Jackson, who emigrated for a period of the 1980s to South Africa, has since died from cancer. In 1984 he helped organise the attempted murder of the then Sunday World northern editor Jim Campbell, who had named Jackson as the leader of the UVF in Mid-Ulster, which was responsible for shootings and bombings against nationalists in the so-called "Murder Triangle" of North Armagh.

The report, which was released on Wednesday, said Jackson claimed he was tipped off that his fingerprints had been found on a silencer attached to a Luger pistol used in the Miami Showband murders. The Het team said the murders raised "disturbing questions about collusive and corrupt behaviour". It said the review "has found no means to assuage or rebut these concerns and that is a deeply troubling matter".

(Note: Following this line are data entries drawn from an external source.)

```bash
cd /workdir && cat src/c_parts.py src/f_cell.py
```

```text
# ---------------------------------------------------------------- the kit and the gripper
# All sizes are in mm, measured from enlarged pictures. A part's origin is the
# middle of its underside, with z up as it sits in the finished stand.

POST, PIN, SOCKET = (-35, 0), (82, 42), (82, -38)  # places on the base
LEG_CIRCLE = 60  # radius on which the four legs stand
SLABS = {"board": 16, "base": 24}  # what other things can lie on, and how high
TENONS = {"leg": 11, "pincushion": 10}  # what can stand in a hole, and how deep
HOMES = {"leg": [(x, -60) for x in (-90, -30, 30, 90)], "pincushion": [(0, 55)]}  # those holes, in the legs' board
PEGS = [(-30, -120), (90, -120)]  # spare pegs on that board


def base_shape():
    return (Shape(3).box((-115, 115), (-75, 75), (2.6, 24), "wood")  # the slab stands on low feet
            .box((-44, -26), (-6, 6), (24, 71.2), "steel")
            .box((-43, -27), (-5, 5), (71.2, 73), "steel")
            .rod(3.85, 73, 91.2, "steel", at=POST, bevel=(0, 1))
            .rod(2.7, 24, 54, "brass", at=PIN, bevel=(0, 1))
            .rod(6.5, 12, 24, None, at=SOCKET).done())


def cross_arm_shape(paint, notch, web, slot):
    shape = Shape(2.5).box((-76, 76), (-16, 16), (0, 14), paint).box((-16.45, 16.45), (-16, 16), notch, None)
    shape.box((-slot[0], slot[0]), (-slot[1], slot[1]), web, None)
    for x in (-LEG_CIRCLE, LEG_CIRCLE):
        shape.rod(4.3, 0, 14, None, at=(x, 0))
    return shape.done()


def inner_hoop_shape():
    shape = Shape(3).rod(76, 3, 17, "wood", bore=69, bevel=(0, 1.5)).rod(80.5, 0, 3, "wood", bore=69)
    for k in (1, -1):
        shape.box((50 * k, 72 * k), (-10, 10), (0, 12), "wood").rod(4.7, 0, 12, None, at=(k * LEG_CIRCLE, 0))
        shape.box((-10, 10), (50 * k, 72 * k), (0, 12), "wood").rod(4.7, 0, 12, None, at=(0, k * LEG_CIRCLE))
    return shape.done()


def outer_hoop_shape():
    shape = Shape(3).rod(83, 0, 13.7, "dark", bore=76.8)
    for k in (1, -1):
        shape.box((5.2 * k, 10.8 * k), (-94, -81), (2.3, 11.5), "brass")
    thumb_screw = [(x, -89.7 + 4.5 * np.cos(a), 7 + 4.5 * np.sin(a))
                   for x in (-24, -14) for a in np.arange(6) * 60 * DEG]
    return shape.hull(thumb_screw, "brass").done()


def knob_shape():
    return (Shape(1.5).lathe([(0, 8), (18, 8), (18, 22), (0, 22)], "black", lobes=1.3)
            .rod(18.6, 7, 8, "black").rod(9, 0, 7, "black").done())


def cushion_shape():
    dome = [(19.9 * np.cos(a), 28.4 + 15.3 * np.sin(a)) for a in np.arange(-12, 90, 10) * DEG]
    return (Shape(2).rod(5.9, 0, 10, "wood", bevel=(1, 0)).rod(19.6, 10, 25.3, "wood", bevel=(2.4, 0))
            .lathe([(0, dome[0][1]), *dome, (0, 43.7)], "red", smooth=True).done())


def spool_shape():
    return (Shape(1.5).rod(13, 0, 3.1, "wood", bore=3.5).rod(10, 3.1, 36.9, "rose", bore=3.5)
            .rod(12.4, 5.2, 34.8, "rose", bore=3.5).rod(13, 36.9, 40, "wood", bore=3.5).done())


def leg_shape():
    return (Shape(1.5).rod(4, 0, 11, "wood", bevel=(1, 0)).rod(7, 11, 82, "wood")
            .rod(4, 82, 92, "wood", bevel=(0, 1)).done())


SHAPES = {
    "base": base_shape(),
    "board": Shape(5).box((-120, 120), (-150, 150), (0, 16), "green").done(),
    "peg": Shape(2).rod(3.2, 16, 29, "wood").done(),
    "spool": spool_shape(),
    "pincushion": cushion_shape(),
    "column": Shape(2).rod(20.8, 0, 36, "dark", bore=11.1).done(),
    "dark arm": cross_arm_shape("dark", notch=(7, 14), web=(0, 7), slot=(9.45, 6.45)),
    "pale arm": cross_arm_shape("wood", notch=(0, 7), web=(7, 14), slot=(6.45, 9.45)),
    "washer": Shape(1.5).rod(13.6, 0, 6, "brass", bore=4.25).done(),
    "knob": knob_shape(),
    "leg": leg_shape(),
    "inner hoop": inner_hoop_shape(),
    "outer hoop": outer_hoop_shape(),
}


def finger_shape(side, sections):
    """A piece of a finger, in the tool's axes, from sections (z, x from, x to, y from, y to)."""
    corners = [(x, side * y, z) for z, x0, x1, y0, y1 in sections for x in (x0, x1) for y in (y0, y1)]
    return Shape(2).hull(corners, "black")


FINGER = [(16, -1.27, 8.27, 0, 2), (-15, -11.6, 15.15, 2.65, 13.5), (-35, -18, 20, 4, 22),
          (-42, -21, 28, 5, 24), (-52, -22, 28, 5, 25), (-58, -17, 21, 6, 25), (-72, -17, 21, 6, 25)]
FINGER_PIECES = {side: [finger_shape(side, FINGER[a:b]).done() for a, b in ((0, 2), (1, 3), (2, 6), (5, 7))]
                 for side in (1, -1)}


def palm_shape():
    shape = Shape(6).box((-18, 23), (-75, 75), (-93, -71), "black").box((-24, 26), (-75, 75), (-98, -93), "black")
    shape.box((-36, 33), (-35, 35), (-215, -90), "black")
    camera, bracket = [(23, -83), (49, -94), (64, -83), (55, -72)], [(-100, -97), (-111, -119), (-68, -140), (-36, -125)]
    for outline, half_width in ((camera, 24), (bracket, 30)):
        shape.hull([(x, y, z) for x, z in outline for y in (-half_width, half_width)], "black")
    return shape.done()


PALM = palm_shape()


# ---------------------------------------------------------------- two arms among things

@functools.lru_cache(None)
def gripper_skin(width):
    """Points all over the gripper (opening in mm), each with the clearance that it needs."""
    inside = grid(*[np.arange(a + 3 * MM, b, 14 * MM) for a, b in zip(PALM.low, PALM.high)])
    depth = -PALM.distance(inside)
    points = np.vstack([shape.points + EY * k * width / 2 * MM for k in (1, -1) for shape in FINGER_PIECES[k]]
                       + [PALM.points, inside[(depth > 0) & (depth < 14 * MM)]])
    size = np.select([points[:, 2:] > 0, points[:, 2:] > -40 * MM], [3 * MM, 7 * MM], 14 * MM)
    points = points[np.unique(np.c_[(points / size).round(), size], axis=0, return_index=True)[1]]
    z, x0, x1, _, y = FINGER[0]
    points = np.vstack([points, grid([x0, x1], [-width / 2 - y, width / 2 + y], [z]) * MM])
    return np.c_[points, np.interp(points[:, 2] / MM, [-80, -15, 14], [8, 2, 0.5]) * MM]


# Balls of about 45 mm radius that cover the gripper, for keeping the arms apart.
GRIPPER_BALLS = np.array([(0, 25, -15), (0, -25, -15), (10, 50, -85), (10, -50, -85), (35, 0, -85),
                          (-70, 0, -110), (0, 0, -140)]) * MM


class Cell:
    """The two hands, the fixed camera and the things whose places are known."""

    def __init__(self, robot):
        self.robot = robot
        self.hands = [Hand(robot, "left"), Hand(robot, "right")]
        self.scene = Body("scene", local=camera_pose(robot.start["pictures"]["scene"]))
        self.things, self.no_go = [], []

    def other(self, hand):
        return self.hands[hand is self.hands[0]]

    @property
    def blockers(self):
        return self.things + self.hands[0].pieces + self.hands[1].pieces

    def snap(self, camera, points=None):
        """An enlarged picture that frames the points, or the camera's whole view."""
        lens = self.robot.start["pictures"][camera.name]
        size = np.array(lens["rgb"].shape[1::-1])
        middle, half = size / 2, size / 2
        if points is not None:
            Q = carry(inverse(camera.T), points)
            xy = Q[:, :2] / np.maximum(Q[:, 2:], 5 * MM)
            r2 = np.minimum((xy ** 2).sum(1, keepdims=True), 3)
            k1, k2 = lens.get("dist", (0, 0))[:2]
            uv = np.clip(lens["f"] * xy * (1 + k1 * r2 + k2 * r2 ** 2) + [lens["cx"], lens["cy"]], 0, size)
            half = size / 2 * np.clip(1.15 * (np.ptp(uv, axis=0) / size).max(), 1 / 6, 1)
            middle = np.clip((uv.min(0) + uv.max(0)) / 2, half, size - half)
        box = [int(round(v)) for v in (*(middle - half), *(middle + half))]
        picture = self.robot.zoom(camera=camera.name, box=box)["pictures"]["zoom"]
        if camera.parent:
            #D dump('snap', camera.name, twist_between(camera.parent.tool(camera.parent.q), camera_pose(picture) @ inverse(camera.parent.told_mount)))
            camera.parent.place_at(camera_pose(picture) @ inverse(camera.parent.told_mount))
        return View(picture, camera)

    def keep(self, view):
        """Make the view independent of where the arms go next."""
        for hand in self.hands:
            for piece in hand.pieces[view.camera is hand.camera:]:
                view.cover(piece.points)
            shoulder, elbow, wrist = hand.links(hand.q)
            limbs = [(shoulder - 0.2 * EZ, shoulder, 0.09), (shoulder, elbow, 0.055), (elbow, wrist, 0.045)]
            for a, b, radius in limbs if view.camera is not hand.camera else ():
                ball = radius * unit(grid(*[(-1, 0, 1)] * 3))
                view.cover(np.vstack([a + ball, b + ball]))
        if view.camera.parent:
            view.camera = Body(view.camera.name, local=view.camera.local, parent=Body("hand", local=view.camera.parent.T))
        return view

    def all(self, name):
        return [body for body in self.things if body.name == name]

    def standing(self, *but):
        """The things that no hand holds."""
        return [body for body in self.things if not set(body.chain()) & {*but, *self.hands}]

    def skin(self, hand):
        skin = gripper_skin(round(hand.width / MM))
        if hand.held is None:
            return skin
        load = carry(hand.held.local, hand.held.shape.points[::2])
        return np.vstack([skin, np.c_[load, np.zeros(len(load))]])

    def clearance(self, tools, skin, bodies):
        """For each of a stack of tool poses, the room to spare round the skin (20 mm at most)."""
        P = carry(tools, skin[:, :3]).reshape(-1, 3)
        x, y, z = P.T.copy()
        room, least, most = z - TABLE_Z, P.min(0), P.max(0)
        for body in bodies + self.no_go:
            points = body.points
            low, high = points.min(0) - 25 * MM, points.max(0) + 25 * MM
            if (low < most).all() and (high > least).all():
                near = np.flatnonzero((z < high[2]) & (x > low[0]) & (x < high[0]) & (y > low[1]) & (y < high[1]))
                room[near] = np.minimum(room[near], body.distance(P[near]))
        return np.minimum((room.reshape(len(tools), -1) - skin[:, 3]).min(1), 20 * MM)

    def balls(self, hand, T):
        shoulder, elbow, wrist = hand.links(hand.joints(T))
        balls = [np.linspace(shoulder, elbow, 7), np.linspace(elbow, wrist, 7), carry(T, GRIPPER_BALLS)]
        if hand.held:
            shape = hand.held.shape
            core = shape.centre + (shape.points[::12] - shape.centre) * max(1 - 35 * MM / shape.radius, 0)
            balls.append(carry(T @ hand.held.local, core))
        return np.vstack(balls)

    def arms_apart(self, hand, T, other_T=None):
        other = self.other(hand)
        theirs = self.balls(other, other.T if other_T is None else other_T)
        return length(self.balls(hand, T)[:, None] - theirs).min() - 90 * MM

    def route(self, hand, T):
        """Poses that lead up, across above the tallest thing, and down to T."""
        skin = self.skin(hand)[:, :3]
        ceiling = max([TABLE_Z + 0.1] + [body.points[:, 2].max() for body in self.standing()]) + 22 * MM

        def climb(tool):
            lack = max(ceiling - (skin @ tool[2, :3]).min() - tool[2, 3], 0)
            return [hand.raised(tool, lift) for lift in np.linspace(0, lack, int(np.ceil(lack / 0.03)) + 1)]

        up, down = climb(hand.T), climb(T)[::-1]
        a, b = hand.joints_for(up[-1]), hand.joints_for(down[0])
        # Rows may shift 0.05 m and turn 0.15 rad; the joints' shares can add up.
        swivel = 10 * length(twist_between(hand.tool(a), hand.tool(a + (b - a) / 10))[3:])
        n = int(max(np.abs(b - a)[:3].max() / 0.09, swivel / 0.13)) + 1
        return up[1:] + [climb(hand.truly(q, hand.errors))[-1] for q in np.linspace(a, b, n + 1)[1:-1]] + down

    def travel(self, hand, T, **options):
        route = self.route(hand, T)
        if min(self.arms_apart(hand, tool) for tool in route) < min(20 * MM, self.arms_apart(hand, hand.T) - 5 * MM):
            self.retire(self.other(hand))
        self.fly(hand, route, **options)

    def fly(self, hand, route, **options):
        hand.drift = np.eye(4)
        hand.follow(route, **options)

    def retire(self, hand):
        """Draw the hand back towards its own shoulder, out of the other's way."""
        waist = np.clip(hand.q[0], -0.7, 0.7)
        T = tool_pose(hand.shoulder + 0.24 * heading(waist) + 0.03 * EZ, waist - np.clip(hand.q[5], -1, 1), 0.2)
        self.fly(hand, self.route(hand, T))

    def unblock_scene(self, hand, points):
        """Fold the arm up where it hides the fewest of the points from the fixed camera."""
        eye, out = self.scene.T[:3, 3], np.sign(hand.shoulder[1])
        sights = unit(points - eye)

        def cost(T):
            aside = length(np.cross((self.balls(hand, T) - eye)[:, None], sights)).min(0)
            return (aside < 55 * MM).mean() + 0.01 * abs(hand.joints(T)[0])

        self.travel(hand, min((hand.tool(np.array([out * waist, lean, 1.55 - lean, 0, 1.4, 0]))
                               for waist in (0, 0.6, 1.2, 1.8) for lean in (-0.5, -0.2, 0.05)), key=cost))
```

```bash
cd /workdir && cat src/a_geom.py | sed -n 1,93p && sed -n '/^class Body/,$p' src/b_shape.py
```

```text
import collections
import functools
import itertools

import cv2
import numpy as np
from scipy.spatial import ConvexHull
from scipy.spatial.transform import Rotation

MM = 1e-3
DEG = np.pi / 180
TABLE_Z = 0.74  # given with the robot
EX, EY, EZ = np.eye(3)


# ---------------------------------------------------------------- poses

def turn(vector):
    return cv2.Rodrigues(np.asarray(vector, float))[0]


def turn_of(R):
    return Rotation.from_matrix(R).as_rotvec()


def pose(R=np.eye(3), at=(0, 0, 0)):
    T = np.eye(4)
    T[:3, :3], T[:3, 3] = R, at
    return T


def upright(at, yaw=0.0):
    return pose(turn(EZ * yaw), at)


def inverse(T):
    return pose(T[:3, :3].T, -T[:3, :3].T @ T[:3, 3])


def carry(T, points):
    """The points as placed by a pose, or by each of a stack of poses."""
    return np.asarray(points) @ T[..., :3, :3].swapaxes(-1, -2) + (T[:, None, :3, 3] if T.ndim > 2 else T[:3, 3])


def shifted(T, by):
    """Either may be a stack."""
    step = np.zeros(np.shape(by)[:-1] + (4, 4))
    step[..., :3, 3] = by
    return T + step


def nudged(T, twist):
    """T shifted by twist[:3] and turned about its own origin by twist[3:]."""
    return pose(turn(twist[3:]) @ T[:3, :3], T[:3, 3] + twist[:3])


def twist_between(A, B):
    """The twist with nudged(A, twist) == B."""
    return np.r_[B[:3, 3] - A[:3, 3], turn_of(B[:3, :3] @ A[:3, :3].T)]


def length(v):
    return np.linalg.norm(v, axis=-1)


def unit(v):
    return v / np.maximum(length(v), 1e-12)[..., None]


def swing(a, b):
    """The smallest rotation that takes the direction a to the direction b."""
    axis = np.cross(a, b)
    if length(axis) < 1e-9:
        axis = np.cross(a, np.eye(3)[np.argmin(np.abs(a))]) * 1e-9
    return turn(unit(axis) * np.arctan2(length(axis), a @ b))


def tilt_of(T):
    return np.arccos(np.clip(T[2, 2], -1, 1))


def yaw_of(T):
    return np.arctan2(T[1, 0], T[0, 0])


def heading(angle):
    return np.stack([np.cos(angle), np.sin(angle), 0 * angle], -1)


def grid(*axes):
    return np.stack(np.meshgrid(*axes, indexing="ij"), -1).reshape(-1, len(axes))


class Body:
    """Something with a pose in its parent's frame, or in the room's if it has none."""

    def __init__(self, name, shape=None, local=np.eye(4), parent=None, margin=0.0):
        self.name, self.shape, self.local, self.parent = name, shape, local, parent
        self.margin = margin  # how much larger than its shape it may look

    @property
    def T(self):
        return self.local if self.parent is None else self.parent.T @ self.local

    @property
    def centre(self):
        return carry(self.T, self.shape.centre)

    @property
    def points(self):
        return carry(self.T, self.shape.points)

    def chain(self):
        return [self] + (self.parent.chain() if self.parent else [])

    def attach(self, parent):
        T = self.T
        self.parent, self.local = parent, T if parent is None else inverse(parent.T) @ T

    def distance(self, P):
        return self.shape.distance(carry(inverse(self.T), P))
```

The bogus army patrol comprised soldiers from the Ulster Defence Regiment and UVF members in Armagh. Members of the band were made to line up at the side of the road while one UVF member tried to hide a bomb on the bus. The plan was that the bomb would explode en route, killing everyone on board as it entered Dublin. But the bomb went off prematurely, killing Harris Boyle and Wesley Somerville, who were members of the UDR, as well as the UVF.

After the explosion the other members of the UVF gang then opened fire on the band, killing lead singer Fran O'Toole, guitarist Tony Geraghty, and trumpeter Brian McCoy. The bass player, Stephen Travers, barely survived his injuries.

Three members of the UDR were eventually convicted for their part in the attack. James Somerville, Thomas Crozier and James McDowell received life sentences and remained in jail until their early release under the terms of the Good Friday Agreement in 1998 when republican and loyalist prisoners were given a de facto amnesty as part of the peace settlement.

Commenting on the report, band member Des McAlea, who survived the attack, said: "It's been a long time but we've got justice at last." He described the Het findings as "quite shocking" and "mind-blowing". "The fact that there was collusion in this is such a tragedy for all of us concerned," McAlea added. "To think that people were supposed to be protecting us and they were actually involved in this terrible tragedy."